Look inside yourself. No, not with an x-ray, I mean inside your mind. Strip away all of the “learned” stuff I mentioned above. Without language, what are your thoughts? What is at the core? In my experience of trying to practice this exercise, the harder I look – the smaller I am. In fact, when I focus hard enough, the “me” inside seems to be an infinitely small point of nothingness that leads to somewhere I can never go… or perhaps, once I do go, I can never return.
Alright, I’ve gone far too hippy there. To lighten things up a bit, lets zoom out in space and look at humans as a whole. Dude, we look like ants from up here! Or a fungus.
This point, from space, is where I think the human mind is attempting to evolve. We cling on to our notions of individuality. However, as we shift from books to blogs to tweets to… whatever… the flow of information speeds up and the number of nodes involved in our social network increases. Suddenly, the worlds starts to look different as larger patterns emerge. It’s overwhelming and tiring, but somehow as a culture we can’t stop working in this direction.

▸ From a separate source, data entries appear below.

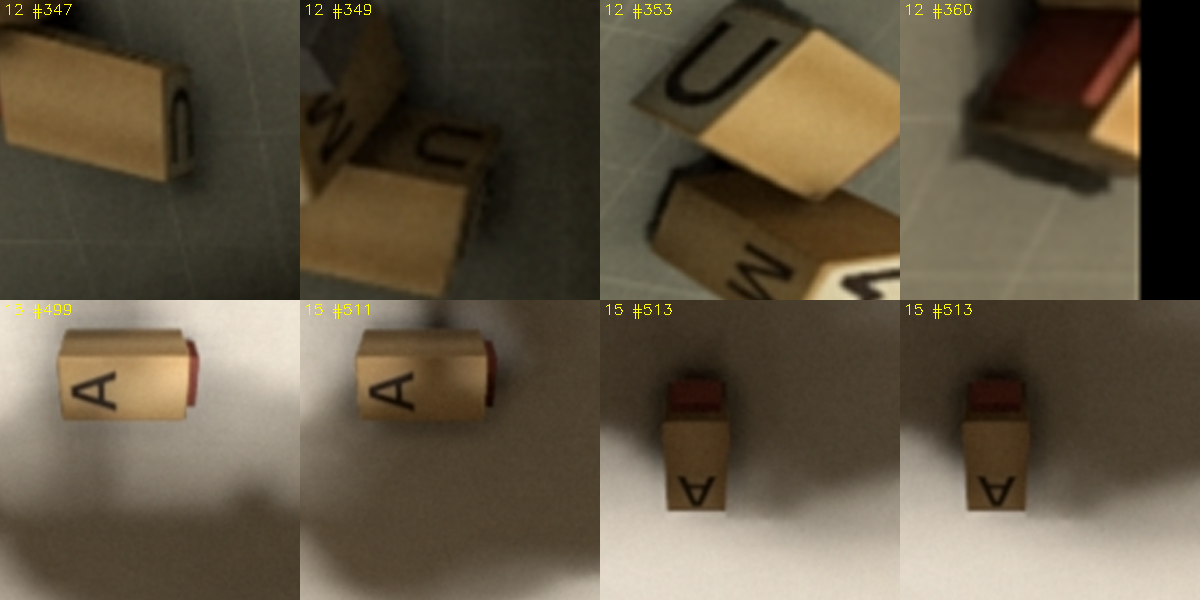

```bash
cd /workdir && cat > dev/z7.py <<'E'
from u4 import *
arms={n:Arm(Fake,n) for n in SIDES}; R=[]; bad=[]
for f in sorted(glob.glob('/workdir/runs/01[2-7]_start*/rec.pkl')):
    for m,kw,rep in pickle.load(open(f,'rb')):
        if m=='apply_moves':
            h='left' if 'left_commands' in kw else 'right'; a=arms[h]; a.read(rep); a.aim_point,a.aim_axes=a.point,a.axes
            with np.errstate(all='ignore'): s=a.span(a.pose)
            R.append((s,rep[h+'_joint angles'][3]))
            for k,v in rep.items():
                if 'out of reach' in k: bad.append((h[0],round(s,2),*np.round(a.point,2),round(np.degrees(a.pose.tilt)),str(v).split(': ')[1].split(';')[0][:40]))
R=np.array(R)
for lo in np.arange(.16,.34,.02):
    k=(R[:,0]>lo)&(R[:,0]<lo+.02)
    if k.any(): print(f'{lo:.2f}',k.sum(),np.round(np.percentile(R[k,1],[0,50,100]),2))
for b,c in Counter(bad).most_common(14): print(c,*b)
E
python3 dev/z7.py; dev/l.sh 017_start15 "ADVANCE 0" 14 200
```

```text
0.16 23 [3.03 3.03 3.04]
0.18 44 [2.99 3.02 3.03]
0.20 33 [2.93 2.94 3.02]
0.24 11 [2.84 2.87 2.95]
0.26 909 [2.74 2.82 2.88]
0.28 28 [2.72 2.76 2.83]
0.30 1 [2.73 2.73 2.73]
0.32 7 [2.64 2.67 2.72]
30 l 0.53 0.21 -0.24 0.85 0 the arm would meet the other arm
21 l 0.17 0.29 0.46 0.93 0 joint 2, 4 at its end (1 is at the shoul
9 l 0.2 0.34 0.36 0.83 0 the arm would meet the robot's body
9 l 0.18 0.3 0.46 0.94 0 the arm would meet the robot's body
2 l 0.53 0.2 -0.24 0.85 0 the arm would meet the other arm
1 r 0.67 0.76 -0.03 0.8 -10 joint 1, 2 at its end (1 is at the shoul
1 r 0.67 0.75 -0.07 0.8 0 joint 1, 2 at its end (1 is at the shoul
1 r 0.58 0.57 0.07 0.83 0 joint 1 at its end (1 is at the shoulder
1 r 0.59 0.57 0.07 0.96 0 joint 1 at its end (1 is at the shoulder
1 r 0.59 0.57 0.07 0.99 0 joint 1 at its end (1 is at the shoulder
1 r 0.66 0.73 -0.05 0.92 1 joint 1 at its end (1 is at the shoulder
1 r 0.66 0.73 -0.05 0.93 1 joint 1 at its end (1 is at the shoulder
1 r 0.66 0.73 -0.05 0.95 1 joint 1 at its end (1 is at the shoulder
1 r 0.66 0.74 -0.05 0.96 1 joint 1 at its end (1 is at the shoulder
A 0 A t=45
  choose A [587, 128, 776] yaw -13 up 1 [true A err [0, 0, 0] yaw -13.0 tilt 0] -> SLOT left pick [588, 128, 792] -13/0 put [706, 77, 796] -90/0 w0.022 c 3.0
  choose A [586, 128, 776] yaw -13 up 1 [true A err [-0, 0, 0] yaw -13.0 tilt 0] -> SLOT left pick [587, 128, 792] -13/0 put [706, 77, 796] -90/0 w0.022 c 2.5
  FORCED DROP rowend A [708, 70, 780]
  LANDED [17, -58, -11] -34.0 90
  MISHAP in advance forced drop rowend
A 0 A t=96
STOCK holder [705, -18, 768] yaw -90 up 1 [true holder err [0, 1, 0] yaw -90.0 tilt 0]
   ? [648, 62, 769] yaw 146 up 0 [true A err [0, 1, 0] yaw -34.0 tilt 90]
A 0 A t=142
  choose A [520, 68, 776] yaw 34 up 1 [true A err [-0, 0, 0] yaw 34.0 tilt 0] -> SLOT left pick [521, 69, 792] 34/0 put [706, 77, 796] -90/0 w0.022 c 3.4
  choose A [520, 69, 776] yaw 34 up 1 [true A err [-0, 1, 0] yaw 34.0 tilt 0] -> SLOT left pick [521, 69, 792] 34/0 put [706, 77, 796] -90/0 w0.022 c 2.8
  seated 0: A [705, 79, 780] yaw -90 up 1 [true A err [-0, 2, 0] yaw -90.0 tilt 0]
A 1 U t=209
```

I love to fantasize about where we might be going. I’ve met many who seem to think they know. I personally don’t believe any of them. Even if they are one more step evolved than any of us, they would simply be one of nature’s prototypes testing the effects of a particular evolutionary path. It’s not a true step in evolution until a critical mass takes the leap. Unfortunately, I may not be here for it. Then again, if I see “I” as “us”… then I will.
We’ve discovered life that’s well over 3 billion years old on our 4.5 billion year old planet. We think that humans have been around for about half a million years. We expect our star to be around for a good 10 billion. We have a lot of time left to evolve, providing we can avoid disaster. I believe it silly to think we’re anywhere near the end. In fact, I suspect we’re far closer to the beginning.